Symphony in C was composed when Stravinsky was grieving for his wife Ekaterina and their daughter Ludmilla who both died of tuberculosis. Shortly after their deaths, his mother passed. But Vachon notes the composer stated later that “I did not seek to overcome my grief by portraying her and giving impression to it in music.” He considered it ‘pure music’ without any inference of emotional expression. The next year he left Europe and finished the piece in Cambridge and Hollywood where he remained. Many critics at the time pointed out that the last two movements had a more American feel.


It is set in a classic symphonic four movement structure. But here, too, Stravinsky deviates and deconstructs the expected musicality. The technical and aesthetic approach is distinct from his ballets and chamber music, even if there is overlapping motifs. It is particularly interesting the symphonies were considered modernist when Stravinsky chose baroque and classical structural building blocks as jumping off points, or, as Vachon refers to them, being Stravinsky-ized.

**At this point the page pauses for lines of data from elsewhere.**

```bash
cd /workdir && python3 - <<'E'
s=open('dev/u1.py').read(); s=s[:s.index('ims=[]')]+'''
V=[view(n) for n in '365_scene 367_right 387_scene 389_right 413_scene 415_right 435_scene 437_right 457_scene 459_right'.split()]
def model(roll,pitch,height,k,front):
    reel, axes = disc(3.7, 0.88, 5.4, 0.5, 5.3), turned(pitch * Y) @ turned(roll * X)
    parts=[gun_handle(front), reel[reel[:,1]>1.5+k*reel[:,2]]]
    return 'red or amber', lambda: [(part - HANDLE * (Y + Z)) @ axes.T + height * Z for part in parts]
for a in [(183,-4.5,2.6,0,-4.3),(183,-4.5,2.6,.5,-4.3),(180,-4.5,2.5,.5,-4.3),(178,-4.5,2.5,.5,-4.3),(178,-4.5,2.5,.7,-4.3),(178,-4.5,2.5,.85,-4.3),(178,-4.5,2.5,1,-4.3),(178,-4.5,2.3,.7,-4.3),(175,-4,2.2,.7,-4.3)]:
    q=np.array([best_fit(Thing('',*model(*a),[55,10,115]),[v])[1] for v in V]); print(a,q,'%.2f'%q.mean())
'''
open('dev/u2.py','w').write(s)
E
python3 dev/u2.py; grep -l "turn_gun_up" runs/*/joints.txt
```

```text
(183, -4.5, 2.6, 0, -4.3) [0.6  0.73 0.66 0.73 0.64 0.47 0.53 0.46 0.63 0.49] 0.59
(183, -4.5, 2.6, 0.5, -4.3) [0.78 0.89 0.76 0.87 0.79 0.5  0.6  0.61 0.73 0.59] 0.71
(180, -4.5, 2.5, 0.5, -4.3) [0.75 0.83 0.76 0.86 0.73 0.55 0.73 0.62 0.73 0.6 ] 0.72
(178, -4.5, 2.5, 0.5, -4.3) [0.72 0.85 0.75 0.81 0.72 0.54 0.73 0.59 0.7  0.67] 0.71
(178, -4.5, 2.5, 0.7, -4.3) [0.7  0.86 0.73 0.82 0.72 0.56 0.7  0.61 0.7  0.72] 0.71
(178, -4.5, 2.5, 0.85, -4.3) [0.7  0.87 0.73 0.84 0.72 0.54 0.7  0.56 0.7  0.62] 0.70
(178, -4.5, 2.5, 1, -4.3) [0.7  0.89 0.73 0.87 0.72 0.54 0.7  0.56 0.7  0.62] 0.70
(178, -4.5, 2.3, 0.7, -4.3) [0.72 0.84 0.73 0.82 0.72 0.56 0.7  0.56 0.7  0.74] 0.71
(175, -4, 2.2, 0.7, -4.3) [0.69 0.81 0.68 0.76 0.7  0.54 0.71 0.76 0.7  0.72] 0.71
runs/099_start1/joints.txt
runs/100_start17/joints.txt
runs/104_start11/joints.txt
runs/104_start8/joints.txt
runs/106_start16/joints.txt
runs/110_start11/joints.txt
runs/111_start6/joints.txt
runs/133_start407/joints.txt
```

These orchestrals are not performed enough by American orchestras on the concert stage, and the ballet scores remain his hit playlist. It is not necessary to know any of this background to be completely entranced by these symphonies, so fueled by his indelible concepts. All is vividly brought to life by Orquesta Sinfonica de Galicia’s players led by maestro Slobodeniouk. It is unfortunate that the musicians are not listed in the disc booklet because there are several outstanding soloists.